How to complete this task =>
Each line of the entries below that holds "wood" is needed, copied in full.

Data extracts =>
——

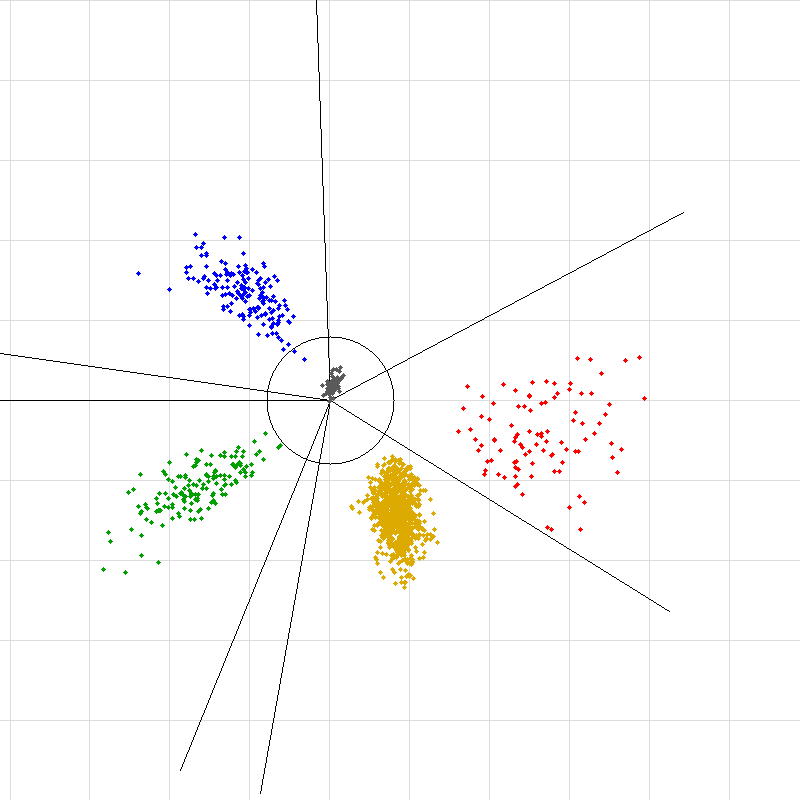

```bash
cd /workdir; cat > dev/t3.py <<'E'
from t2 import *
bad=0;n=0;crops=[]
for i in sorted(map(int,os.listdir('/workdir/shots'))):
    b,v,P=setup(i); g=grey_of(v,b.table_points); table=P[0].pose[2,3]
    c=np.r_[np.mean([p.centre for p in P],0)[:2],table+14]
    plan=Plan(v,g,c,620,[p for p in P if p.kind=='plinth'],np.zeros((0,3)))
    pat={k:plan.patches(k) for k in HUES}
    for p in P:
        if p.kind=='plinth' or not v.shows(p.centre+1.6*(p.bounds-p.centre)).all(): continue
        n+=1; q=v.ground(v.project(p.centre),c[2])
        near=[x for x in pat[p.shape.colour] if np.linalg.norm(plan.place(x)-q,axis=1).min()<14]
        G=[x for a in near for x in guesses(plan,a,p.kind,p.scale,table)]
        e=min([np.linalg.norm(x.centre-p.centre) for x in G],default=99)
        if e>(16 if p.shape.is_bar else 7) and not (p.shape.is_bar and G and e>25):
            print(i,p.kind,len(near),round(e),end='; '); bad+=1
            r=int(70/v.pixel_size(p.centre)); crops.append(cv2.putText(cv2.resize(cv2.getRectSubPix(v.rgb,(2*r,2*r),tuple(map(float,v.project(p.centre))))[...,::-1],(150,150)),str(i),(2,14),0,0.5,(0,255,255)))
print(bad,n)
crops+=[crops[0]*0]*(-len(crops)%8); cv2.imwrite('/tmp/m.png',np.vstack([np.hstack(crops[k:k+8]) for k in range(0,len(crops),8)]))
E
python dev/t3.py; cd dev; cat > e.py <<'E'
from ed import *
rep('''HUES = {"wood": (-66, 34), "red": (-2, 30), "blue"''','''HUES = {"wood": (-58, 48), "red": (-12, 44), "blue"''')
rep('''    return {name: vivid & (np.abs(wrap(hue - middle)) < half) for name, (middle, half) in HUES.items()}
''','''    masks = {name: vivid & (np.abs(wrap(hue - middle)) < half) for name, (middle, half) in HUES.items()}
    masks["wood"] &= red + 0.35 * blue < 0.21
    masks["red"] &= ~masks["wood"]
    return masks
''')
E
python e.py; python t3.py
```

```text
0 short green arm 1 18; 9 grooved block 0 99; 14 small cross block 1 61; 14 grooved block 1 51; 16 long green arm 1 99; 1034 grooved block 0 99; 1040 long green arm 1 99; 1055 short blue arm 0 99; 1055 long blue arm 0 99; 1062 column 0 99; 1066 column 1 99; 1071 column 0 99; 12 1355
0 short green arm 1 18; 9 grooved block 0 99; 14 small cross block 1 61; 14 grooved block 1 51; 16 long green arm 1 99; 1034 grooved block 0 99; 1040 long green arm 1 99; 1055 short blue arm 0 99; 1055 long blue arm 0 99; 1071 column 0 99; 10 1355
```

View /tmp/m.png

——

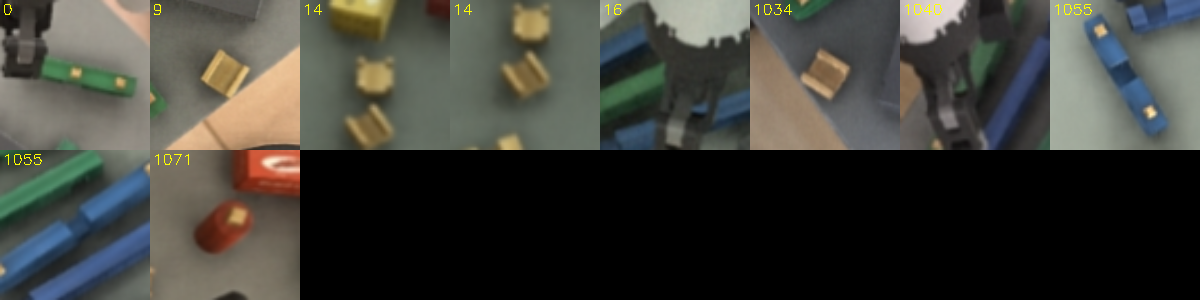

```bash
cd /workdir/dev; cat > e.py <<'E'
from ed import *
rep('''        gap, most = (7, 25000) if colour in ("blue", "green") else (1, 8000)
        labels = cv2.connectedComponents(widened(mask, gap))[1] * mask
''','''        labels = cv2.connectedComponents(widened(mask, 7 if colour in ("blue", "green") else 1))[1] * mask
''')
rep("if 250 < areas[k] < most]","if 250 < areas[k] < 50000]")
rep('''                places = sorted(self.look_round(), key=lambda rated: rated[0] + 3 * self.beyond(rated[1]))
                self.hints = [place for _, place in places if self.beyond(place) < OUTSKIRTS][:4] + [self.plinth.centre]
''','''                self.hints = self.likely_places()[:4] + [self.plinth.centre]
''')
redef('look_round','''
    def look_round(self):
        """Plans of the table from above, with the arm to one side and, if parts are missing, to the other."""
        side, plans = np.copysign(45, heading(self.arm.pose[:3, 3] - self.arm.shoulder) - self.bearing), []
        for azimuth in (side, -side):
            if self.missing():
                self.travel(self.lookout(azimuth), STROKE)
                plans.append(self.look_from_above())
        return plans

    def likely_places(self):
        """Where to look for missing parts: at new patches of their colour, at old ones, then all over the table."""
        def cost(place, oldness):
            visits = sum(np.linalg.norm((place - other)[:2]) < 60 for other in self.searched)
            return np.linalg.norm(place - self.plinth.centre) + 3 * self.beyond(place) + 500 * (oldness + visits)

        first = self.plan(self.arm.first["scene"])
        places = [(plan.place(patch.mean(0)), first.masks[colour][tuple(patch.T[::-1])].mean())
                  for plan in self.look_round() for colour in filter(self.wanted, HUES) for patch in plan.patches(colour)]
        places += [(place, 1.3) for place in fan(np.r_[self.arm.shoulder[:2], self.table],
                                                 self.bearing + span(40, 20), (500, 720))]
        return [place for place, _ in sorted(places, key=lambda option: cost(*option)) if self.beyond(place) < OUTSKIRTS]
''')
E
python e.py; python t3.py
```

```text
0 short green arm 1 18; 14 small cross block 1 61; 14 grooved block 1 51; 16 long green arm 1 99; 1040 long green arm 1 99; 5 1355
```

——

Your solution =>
rep('''HUES = {"wood": (-66, 34), "red": (-2, 30), "blue"''','''HUES = {"wood": (-58, 48), "red": (-12, 44), "blue"''')
    masks["wood"] &= red + 0.35 * blue < 0.21
    masks["red"] &= ~masks["wood"]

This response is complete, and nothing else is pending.